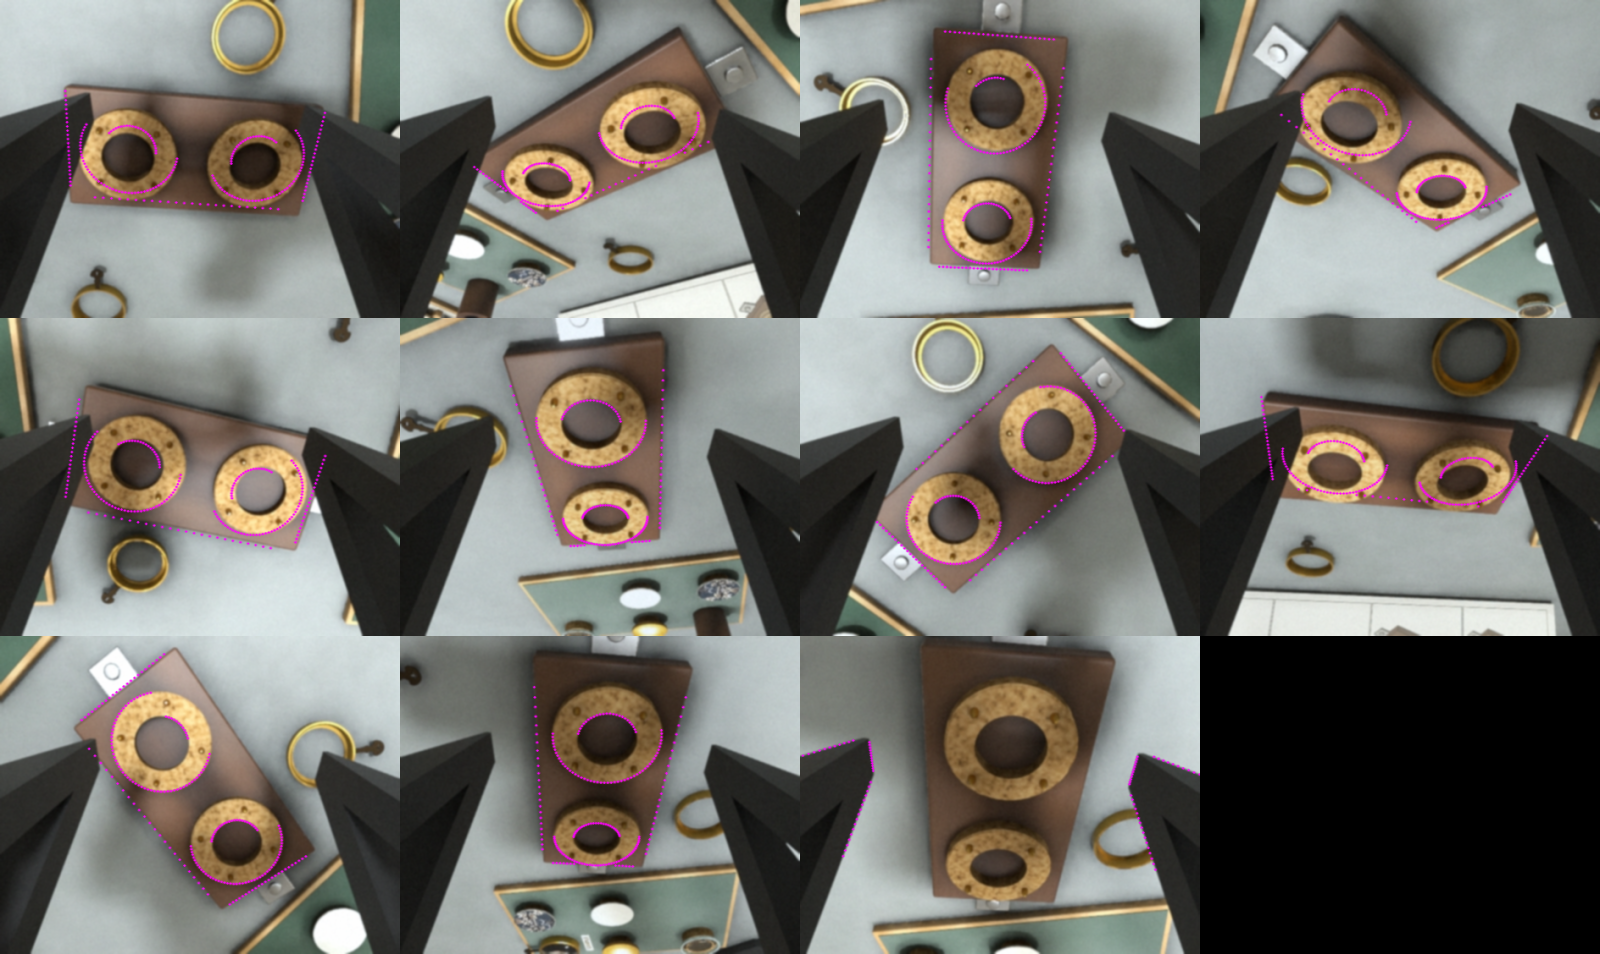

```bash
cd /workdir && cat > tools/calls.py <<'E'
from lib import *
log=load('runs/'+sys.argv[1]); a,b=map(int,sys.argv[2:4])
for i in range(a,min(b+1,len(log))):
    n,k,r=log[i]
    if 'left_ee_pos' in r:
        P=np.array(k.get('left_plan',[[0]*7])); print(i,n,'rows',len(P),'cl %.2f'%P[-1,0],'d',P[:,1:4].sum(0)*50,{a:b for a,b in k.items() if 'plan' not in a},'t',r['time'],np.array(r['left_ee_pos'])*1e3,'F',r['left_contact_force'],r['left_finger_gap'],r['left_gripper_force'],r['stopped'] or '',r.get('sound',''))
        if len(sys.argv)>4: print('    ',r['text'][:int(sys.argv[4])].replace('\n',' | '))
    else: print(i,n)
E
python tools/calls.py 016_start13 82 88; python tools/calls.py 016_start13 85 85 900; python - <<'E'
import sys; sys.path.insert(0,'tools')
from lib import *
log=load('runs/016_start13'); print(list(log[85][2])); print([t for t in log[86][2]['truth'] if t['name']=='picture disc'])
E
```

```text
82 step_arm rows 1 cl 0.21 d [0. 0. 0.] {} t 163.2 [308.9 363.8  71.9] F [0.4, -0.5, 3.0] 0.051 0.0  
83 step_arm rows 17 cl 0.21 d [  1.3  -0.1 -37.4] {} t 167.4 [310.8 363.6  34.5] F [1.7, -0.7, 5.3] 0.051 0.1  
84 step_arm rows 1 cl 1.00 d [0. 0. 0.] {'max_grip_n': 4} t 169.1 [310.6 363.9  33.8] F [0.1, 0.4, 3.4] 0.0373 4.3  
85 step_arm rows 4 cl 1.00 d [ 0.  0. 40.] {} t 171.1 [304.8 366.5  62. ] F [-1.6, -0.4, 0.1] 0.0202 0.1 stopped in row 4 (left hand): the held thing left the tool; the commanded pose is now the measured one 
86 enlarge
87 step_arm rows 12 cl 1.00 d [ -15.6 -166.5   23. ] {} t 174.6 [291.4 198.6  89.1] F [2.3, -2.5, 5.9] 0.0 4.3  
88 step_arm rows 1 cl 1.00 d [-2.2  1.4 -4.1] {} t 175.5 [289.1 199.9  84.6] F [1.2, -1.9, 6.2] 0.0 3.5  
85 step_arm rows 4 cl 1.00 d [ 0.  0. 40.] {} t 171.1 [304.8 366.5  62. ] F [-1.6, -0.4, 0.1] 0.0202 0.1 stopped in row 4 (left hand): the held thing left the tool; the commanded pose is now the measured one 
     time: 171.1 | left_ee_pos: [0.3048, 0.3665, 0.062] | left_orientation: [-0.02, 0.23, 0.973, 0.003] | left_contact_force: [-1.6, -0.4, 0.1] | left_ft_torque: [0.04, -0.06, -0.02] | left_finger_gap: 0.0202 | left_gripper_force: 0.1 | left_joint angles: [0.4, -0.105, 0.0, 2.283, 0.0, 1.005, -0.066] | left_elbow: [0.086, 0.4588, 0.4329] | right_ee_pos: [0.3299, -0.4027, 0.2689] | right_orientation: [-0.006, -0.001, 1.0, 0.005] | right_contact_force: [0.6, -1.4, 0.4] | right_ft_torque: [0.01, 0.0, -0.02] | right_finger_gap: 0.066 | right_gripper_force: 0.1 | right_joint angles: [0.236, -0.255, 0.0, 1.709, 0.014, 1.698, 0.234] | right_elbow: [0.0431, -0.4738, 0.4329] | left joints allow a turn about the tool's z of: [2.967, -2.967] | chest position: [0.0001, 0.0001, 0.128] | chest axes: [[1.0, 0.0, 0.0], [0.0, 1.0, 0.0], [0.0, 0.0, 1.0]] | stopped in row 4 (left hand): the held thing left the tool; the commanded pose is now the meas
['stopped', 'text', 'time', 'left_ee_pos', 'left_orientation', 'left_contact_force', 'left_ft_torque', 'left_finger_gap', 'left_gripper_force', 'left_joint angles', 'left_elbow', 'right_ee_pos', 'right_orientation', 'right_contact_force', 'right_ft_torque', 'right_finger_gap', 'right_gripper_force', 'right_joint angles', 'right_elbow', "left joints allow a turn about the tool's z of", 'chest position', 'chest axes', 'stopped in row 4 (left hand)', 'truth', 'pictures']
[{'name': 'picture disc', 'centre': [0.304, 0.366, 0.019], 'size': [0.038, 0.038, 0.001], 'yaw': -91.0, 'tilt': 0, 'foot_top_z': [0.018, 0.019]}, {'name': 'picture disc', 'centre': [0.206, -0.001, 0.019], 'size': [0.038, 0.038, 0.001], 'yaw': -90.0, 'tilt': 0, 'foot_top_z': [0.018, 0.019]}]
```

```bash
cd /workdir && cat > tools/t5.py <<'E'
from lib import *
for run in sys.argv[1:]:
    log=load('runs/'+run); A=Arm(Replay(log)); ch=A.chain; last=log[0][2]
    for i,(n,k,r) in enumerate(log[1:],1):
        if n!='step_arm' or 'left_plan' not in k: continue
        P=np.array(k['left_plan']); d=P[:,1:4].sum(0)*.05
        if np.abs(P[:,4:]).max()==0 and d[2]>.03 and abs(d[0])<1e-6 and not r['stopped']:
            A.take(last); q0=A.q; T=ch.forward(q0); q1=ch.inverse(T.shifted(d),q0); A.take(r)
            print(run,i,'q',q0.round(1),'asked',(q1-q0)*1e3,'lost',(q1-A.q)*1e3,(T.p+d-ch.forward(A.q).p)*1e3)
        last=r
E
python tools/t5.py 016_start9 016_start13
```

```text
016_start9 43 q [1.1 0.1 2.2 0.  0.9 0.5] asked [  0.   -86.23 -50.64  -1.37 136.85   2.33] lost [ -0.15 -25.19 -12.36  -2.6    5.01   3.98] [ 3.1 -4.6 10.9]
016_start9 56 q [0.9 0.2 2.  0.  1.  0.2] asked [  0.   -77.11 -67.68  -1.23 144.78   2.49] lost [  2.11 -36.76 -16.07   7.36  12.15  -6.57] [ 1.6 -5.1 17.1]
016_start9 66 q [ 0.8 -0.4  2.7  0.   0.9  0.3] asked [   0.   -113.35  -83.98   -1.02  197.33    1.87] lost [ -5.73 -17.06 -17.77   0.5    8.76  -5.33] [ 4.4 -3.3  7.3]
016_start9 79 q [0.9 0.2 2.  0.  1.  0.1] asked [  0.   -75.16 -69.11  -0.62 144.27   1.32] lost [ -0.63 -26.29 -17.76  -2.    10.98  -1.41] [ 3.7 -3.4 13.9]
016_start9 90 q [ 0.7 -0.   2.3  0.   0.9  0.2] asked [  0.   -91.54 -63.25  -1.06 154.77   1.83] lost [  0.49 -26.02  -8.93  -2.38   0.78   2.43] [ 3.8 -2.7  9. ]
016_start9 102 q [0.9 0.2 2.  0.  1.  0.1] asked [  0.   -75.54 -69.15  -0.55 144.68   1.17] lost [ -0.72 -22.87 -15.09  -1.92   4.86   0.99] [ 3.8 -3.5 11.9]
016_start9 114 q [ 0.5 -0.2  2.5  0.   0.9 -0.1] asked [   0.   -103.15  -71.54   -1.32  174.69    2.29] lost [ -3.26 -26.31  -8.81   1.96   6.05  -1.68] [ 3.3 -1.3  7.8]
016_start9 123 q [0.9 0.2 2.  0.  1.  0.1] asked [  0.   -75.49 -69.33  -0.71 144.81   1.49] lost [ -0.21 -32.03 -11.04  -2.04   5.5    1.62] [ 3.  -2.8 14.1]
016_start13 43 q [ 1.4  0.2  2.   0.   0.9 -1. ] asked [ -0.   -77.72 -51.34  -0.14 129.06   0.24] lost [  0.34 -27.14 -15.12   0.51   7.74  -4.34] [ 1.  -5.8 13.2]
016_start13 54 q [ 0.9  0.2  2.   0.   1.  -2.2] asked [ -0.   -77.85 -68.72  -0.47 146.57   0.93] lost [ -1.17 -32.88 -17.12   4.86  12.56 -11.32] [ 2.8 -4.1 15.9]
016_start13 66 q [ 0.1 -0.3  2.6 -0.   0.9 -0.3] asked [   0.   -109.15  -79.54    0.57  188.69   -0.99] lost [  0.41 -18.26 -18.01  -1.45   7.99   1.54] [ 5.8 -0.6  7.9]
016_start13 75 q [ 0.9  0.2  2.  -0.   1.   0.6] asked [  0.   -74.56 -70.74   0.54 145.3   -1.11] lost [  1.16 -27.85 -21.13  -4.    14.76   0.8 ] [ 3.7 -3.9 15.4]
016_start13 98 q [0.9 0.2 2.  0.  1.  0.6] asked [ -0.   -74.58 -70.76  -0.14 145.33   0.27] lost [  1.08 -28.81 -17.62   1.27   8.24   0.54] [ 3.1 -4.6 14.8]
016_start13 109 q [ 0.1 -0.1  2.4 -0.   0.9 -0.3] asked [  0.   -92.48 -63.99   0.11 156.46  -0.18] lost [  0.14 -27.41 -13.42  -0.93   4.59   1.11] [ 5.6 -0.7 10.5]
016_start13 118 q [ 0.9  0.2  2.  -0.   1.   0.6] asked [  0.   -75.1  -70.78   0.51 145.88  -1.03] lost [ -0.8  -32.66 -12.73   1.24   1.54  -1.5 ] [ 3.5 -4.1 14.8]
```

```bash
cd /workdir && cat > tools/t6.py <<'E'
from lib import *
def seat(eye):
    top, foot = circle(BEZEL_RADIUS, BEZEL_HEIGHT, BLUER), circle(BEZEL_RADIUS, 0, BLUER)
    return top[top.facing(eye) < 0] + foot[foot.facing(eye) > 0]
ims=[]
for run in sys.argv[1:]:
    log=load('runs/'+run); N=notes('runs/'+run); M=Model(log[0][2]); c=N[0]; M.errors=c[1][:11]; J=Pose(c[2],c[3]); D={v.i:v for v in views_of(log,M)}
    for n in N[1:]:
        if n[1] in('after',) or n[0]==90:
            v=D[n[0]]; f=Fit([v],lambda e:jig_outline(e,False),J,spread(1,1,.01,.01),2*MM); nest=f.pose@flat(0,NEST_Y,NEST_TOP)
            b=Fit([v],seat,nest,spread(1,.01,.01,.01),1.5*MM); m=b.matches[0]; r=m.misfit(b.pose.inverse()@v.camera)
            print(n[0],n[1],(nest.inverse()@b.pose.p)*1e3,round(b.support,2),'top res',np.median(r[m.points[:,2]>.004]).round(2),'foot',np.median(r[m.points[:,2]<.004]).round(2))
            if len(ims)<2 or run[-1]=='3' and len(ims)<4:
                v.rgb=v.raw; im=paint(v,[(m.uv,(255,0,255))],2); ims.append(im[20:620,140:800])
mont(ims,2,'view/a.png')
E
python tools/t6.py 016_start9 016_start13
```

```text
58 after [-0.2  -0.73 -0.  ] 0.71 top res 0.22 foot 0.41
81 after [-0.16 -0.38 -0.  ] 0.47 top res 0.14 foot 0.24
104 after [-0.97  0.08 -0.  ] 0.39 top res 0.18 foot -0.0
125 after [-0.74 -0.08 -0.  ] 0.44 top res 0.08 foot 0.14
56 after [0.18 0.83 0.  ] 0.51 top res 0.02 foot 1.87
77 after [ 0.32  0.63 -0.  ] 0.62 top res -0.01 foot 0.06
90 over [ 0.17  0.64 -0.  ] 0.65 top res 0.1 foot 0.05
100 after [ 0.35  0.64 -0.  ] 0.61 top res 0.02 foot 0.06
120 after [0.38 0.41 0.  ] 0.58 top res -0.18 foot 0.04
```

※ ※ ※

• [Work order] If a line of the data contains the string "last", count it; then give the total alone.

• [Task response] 3